Henry Sidgwick’s entire life fell within the reign of Queen Victoria and his entire career within the domain of Cambridge University, where he went from a brilliant undergraduate performance at Trinity College to become Knightbridge Professor of Moral Philosophy in 1883. He began his career as a classicist, but throughout his life extended his research and teaching into new disciplines: primarily moral theory, epistemology and metaphysics, political economy and political theory. His impact on the moral sciences at Cambridge was profound, and he was the guiding spirit behind Newnham College, one of England’s first women’s colleges. A long-standing member of the elite Cambridge discussion group, the Apostles, Sidgwick taught in a style that was, as W.R. Sorley put it, ‘a training in the philosophical temper – in candour, self-criticism and regard for truth’. His best-regarded work has always been The Methods of Ethics (1874), but he also wrote major treatises on The Principles of Political Economy (1883) and The Elements of Politics (1891), as well as a primer on the history of ethics and numerous essays and reviews. Various posthumous works also appeared, thanks to the efforts of Eleanor Mildred Sidgwick (née Balfour), whom he had married in 1876 and who collaborated with him on many projects.

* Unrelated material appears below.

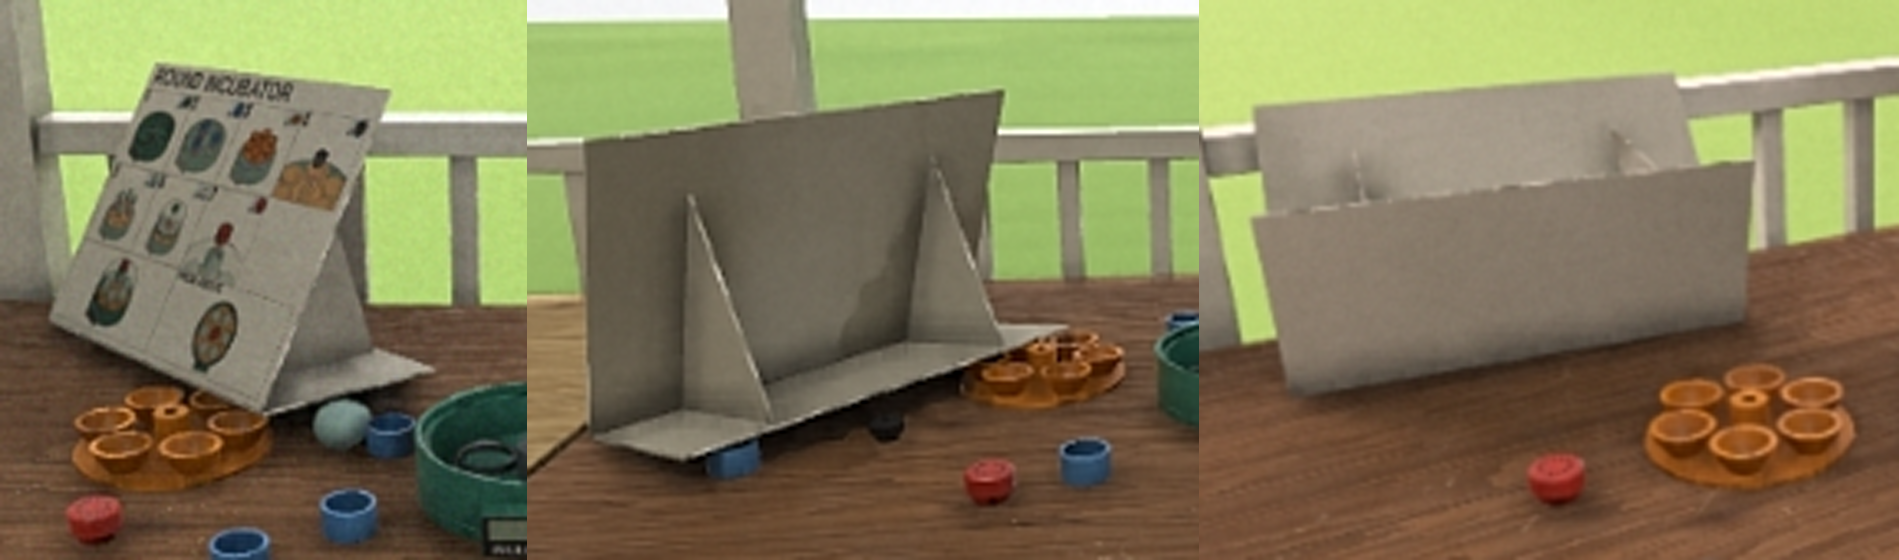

The sole interruption in Sidgwick’s Cambridge career came in 1869, when he resigned his fellowship because he could no longer in good conscience subscribe to the Thirty-Nine Articles as required by law. Although he kept a lectureship and the tests were abolished in 1871, this was a formative event in his life, both stimulating and prefiguring his struggles with the foundations of ethics – as shown by his pamphlet on The Ethics of Conformity and Subscription (1870). His years of ‘storm and stress’ over religious questions led him from historical biblical criticism to philosophy and psychic research. He was a founder and the first president of the Society for Psychical Research, and his scientific investigations of purported psychical phenomena complemented his philosophical investigations into the ‘deepest problems of human life’, since he thought that evidence for personal survival of death might provide rational grounds for religious belief and ethical conduct.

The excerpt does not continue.